Background

High altitude pulmonal edema (HAPE) is an acute noncardiogenic pulmonary edema caused by patchy hypoxic pulmonary vasoconstriction [1,2]. Typically, this form of pulmonary edema is seen in people who travel from lower elevation to high elevation (>2500 m) and is related to altitude and rate of ascent [3,4,5]. HAPE mainly occurs due to exaggerated hypoxic pulmonary vasoconstriction and elevated pulmonary artery pressure (Fig.1). The estimated incidence in high altitude in our region is about 0.05-0.1%. High altitude pulmonary edema must be considered in acute care units localized in mountain regions, like Himalaya, our alpine regions in the north of Italy and other regions of the world with altitudes above 2000 m. HAPE affects residents of high altitude when they descend to lower altitude and then return to high altitude, too [1]. In our Department we observed only two male patients (Fig. 2,3 and 4) in during the last year, so we tend to misdiagnose the pathology, especially in absent clinical information. In these two cases, an acute pulmonal embolism was suggested. So only the thoracic CT examination after contrast application could exclude thromboembolism.

Etiology

The underlying pathophysiology is a vascular hypoxic pulmonary vasoconstriction (HPV) leading to increased microvascular pressures. The resultant hydrostatic stress causes dynamic changes in the permeability of the alveolar capillary barrier and mechanical injurious damage leading to leakage of large proteins and erythrocytes into the alveolar space in the absence of inflammation [2].

This kind of edema causes a form of consolidation which tends to occur along peribronchovascular bundle and if it is extensive it tends to occur as more mass like areas of opacification occurring with a peribronchovascular distribution. It has been observed that HAPE is a high permeability type of edema occurring also due to leaks in the capillary wall (‘stress failure’). Slow descent is the most effective method for prevention; in addition, graded ascent and time for acclimatization, low sleeping altitudes, avoidance of alcohol and sleeping pills, and avoidance of exercise are the key to preventing HAPE.

Common symptoms are dyspnea, cough, headache, fever, and weakness. Men appeared to be more susceptible than women to high-altitude pulmonary edema [4].

The most important differential diagnosis of high altitude pulmonal edema is pneumonia.

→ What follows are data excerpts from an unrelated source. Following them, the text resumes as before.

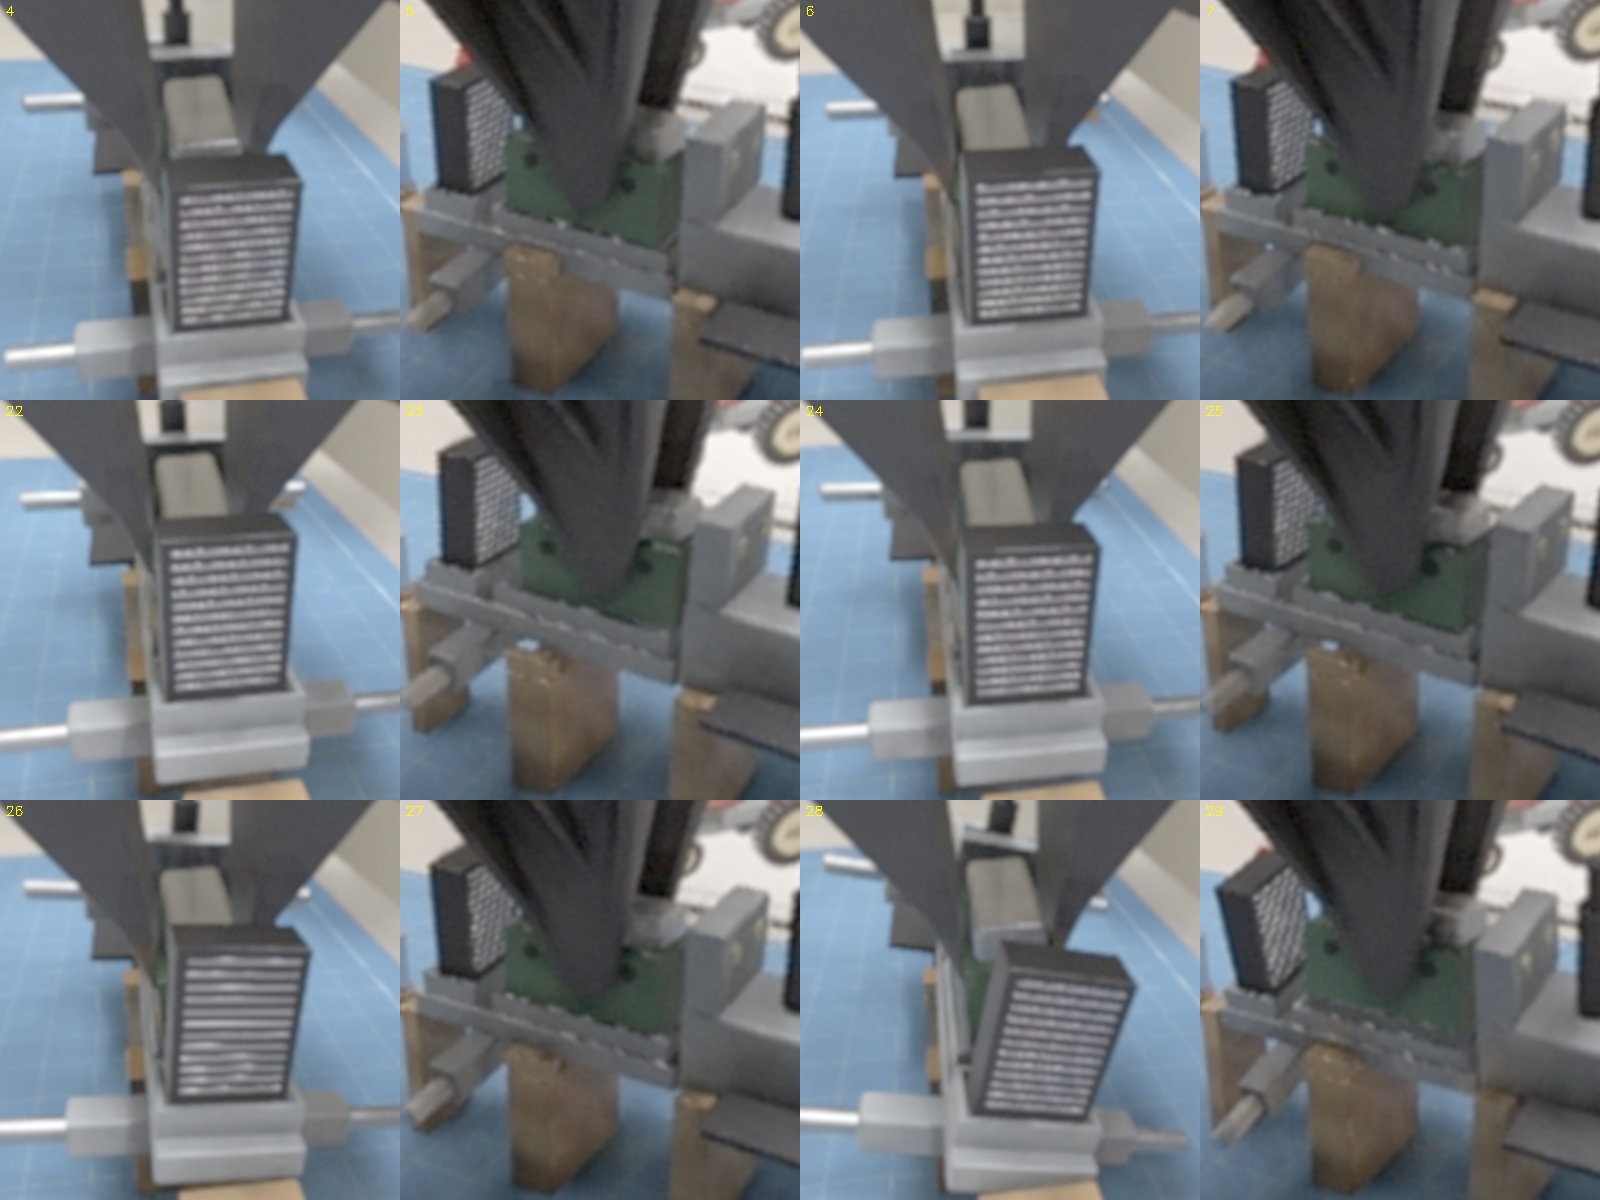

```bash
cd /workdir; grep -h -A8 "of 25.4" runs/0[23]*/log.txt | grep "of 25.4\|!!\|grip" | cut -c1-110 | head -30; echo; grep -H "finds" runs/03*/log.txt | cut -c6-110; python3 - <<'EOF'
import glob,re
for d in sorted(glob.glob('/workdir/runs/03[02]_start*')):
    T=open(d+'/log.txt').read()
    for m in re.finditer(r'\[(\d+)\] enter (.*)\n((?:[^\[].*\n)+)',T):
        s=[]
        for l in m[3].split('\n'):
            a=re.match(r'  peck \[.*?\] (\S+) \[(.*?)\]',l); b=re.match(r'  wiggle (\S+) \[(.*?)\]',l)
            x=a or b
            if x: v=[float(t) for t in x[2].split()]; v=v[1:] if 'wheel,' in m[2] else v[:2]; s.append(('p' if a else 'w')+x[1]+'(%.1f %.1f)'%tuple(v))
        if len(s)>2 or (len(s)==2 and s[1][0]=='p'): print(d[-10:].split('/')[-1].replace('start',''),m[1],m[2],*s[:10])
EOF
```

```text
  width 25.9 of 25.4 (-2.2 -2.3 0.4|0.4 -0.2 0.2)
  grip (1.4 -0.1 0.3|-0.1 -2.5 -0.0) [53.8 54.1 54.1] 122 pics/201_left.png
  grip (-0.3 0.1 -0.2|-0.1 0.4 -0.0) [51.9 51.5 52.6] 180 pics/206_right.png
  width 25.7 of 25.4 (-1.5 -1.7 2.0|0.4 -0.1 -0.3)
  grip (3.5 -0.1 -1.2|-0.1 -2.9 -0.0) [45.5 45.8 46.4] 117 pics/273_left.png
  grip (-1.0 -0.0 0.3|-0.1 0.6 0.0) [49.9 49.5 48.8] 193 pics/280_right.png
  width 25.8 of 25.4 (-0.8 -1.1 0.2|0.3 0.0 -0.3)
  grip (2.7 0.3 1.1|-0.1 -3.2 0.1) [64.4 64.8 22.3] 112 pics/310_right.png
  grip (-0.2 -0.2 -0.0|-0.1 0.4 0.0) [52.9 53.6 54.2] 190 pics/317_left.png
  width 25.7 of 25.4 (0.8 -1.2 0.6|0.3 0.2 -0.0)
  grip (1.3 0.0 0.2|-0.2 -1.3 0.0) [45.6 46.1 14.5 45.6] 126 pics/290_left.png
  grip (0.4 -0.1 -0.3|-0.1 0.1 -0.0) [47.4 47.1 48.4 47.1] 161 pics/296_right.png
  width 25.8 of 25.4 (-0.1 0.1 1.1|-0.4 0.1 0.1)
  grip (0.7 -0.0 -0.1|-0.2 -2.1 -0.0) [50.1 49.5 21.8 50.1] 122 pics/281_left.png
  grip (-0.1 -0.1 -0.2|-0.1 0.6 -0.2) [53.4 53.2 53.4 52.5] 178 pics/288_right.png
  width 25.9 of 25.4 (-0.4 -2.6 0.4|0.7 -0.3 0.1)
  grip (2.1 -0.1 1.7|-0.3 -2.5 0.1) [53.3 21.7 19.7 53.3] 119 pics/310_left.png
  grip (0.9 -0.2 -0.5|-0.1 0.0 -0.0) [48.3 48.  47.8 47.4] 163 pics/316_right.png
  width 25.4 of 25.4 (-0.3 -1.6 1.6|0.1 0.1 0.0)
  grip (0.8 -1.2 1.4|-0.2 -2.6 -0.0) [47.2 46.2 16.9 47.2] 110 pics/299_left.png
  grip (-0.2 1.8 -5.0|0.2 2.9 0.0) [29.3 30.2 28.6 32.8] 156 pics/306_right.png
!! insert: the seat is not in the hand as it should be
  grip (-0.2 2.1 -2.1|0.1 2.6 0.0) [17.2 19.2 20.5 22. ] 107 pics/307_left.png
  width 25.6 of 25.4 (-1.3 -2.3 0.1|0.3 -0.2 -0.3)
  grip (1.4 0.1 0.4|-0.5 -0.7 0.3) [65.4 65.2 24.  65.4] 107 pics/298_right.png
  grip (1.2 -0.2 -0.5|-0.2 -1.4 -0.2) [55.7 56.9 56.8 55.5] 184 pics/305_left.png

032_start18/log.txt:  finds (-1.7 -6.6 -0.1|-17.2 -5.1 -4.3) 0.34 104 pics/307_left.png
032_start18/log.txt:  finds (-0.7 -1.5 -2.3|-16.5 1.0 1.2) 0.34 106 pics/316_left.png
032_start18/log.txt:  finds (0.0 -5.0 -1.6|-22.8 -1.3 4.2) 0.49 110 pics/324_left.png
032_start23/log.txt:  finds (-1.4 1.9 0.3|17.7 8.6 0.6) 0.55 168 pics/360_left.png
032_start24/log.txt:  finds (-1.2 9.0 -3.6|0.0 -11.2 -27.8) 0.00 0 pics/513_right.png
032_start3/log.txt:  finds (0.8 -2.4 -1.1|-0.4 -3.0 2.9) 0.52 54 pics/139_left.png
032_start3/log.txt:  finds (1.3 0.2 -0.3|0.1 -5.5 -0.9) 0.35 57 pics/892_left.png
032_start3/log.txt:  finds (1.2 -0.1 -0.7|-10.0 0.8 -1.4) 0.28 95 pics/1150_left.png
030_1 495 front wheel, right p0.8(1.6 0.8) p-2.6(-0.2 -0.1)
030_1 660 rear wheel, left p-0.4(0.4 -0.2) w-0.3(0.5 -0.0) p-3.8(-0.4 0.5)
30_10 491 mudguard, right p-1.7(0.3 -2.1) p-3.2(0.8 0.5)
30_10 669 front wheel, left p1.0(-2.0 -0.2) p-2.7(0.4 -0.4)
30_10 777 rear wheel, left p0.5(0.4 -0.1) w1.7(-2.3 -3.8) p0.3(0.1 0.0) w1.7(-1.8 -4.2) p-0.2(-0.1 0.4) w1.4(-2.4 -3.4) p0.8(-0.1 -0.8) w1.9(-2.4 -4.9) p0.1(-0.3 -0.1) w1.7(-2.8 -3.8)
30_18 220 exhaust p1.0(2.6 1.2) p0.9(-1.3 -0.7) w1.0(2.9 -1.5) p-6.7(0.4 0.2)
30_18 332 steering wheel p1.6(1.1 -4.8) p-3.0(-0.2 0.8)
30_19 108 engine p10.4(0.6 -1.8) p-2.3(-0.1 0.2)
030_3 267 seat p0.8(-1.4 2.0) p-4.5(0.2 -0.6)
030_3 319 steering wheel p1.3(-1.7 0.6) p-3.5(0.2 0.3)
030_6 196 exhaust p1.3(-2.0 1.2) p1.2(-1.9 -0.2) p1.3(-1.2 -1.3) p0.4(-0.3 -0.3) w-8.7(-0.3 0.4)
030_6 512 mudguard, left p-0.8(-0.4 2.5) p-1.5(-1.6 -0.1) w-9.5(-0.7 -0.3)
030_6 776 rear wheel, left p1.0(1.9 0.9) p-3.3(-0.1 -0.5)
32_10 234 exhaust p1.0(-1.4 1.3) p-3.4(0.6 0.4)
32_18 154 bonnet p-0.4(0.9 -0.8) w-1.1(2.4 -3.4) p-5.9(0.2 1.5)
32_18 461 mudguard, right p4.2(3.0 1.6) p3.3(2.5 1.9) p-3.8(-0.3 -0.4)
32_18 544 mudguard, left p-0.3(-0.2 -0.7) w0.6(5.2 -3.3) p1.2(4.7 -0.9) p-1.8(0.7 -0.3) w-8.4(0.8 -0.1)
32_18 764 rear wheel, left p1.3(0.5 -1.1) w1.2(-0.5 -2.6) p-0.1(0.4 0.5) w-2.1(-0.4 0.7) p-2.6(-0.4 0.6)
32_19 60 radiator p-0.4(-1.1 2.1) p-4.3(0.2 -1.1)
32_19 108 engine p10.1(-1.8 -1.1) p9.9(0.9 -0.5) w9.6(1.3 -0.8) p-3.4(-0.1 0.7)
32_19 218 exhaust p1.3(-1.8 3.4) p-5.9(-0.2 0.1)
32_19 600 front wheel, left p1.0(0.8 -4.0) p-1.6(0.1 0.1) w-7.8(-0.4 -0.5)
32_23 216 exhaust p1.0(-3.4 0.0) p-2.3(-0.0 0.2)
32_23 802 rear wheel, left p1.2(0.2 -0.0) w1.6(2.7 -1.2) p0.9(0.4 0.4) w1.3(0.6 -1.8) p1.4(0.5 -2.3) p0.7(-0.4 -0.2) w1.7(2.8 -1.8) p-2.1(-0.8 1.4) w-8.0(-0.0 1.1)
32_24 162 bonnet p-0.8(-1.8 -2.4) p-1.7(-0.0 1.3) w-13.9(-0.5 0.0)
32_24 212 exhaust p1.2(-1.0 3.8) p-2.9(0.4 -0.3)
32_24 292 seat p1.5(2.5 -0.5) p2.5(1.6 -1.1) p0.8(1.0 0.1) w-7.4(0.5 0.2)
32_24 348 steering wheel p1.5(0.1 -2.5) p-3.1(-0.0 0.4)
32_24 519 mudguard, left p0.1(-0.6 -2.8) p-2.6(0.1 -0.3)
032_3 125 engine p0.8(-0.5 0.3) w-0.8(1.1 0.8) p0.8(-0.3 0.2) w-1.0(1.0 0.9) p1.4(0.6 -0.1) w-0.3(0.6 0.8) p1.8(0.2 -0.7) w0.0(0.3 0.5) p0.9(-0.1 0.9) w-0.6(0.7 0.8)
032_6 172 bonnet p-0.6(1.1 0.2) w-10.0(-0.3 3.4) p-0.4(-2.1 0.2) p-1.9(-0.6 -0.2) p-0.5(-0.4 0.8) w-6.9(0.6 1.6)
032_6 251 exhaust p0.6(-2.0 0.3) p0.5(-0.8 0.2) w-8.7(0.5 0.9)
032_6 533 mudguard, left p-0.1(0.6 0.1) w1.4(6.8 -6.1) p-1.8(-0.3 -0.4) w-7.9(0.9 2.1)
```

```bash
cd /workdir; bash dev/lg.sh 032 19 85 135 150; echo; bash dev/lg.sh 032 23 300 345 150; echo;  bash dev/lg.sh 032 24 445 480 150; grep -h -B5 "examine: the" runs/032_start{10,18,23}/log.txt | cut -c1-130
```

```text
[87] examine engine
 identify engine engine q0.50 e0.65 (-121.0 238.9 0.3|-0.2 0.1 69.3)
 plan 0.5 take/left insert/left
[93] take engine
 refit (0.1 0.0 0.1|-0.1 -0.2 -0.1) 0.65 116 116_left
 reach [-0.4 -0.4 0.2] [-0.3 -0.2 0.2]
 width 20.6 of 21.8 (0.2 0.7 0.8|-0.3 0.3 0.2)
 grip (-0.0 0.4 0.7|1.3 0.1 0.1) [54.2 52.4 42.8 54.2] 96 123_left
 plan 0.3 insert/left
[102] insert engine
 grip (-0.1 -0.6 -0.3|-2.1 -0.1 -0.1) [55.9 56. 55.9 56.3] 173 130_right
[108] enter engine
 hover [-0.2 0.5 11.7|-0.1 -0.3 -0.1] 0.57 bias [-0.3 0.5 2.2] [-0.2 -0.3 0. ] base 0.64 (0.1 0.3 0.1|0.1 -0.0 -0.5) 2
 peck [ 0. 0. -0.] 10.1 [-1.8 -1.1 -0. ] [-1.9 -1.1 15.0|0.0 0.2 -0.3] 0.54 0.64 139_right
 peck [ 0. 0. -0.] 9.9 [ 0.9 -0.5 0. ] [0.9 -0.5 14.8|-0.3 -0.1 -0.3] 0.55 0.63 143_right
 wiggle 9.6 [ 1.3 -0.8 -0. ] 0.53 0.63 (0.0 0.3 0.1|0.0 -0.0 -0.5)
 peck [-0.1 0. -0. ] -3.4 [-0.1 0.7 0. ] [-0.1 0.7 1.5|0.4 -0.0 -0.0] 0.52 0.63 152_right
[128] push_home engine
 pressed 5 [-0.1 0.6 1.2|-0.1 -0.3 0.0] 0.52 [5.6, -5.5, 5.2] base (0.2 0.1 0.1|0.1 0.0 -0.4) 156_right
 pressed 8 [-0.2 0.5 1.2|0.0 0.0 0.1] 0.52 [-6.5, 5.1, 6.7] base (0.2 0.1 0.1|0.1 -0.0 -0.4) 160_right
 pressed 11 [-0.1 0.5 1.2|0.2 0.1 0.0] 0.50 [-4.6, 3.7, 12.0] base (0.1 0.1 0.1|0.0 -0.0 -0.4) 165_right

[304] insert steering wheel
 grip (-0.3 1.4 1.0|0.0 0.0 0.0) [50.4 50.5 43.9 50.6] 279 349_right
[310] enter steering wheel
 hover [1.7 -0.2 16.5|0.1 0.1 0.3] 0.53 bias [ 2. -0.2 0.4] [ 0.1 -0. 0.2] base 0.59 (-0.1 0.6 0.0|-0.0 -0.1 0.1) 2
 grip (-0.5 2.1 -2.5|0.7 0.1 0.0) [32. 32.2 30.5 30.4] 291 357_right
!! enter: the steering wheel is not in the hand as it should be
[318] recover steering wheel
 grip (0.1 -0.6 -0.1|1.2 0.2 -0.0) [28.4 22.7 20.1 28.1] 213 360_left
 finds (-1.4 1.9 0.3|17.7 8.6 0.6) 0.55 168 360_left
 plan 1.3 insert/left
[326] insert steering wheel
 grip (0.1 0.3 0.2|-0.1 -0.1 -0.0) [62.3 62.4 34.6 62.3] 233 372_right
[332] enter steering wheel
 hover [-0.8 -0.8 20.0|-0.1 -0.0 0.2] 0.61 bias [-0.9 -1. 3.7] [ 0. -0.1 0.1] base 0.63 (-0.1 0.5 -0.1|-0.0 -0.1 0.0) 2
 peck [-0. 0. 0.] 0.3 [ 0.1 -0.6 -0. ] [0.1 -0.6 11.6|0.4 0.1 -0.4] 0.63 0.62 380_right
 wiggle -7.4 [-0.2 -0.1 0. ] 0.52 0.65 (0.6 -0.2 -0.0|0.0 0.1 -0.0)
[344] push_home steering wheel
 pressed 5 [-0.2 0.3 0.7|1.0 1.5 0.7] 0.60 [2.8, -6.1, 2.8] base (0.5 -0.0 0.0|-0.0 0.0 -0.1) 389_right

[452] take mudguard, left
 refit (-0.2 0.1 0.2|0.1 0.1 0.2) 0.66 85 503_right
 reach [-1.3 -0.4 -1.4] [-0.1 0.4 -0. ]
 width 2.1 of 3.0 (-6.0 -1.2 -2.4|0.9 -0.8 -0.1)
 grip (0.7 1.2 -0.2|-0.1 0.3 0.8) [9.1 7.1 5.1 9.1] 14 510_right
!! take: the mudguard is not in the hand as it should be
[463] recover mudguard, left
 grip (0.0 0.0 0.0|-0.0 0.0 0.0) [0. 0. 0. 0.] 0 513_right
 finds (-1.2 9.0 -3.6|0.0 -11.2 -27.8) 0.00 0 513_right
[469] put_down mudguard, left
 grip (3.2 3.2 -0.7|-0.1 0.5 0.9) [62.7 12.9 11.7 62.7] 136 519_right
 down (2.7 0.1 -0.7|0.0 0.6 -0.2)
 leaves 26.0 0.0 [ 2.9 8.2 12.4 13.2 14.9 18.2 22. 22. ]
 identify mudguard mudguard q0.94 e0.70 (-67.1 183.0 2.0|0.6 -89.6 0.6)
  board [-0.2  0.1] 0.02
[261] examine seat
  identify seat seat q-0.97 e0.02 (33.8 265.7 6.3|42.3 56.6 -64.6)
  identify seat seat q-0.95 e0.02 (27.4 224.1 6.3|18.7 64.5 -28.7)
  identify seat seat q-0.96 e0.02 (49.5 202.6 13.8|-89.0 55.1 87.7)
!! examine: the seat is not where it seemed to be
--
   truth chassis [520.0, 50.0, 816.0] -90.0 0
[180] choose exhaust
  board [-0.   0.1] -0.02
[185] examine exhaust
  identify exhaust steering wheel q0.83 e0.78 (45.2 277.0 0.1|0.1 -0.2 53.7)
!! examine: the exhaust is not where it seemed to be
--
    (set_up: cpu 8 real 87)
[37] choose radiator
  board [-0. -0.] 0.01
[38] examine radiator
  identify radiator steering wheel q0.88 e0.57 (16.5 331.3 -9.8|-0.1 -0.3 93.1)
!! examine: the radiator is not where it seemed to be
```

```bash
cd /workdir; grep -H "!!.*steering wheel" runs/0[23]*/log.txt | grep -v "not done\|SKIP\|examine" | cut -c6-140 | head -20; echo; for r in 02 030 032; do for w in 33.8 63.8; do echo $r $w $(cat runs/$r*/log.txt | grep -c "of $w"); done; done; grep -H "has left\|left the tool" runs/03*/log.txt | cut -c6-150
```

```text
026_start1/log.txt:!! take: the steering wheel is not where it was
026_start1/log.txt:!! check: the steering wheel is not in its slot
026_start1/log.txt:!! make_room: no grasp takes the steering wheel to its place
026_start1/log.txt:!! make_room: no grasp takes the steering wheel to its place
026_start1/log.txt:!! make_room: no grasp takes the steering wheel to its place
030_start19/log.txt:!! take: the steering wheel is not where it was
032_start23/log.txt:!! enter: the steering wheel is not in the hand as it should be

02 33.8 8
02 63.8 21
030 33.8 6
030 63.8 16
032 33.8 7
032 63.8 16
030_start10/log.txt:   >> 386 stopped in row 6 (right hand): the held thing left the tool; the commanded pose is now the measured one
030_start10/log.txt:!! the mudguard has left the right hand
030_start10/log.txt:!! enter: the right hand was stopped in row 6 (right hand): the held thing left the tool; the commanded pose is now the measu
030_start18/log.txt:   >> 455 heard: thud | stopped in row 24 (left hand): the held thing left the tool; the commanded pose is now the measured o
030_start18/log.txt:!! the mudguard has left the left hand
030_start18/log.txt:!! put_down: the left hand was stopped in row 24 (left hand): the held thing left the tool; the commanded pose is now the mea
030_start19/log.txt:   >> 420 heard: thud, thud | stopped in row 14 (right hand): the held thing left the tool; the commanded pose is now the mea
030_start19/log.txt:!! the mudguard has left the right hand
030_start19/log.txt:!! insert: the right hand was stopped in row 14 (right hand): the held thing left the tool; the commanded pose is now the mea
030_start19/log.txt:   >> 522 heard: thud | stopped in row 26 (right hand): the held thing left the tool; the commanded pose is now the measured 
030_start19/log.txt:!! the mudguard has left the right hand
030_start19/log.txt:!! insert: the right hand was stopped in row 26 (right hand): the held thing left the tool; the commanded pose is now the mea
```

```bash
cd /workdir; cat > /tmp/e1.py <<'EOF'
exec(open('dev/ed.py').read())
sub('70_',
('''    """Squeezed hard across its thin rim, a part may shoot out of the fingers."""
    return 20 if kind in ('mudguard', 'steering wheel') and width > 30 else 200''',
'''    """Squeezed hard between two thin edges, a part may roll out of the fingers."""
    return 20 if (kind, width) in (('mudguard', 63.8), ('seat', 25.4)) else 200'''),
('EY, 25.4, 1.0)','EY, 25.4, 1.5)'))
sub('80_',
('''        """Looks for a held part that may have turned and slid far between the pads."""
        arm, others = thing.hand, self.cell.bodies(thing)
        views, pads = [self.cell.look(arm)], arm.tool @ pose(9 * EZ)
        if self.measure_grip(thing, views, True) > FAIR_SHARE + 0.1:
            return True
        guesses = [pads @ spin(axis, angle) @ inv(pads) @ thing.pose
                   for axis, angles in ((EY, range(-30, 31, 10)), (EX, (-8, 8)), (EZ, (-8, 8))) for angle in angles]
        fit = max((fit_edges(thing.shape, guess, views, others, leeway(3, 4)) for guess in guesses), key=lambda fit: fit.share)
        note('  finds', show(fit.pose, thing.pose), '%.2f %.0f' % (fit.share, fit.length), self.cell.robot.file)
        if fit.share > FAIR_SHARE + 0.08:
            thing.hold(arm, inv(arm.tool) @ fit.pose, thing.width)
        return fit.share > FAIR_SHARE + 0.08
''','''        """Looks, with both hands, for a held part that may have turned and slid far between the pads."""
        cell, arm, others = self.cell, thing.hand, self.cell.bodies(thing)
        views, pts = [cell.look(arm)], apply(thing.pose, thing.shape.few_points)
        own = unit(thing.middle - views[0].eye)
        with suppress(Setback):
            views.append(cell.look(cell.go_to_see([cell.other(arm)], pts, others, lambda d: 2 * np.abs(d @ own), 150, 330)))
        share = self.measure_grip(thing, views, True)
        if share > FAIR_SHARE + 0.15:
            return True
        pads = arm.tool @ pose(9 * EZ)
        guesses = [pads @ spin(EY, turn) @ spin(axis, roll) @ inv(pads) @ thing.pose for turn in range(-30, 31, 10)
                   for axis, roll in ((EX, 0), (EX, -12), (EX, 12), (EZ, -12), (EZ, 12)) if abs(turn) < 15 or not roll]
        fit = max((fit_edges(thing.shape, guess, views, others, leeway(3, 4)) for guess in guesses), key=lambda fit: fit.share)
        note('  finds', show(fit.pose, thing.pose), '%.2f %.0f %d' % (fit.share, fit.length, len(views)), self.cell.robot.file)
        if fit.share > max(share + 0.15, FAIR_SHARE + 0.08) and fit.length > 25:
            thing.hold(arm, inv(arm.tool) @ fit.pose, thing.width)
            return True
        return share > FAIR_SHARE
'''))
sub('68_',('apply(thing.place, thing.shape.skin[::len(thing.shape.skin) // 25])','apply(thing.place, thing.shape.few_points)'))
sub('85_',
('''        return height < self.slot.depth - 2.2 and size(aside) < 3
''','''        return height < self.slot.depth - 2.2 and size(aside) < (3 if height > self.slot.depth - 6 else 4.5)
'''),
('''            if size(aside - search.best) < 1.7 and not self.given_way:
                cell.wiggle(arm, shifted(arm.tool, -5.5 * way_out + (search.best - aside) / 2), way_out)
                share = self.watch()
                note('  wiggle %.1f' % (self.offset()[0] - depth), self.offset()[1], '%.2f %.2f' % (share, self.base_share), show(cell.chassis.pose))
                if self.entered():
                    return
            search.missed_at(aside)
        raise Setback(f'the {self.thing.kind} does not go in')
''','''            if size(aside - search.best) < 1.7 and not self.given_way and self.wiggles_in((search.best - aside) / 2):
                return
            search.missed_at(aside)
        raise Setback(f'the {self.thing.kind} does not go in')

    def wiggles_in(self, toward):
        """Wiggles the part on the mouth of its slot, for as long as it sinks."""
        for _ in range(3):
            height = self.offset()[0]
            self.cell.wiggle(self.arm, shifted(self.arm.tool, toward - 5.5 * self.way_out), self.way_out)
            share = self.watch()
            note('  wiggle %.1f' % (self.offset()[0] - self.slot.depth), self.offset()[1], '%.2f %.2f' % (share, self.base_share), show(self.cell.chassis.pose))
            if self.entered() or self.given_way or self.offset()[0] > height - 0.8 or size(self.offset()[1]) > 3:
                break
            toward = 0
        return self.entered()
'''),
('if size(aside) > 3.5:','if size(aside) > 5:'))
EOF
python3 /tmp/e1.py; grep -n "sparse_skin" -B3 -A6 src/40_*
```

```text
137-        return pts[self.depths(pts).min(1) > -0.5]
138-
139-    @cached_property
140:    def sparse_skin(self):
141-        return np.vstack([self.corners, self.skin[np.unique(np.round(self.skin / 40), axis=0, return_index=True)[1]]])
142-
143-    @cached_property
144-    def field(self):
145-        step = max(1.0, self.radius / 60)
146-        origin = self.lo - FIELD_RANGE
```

Other important differential diagnoses are acute pulmonary embolism, acute decompensated heart failure, acute coronary syndrome, bronchitis, reactive airway disease, and exercise-associated hyponatremia.

Treatment  

Treatment of HAPE consists of immediate improvement of oxygenation either by supplemental oxygen, hyperbaric treatment, or by rapid descent [6]. Pharmacological therapy like Nifedipine, Tadalafil or Dexamethasone are other therapeutic options. Nifedipine is a nonspecific calcium channel blocker that reduces pulmonary vascular resistance and PA pressure and improves PaO2. Tadalafil is a phosphodiesterase-5 inhibitor that augment the pulmonary vasodilatory effects of nitric oxide by blocking the degradation of cyclic guanosine monophosphate. Glucocorticoids can improve the functions of capillary endothelial cells and alveolar epithelial and are indicated in treatment of acute mountain sickness and suspected cerebral edema.

If treated rapidly, HAPE has a good prognosis.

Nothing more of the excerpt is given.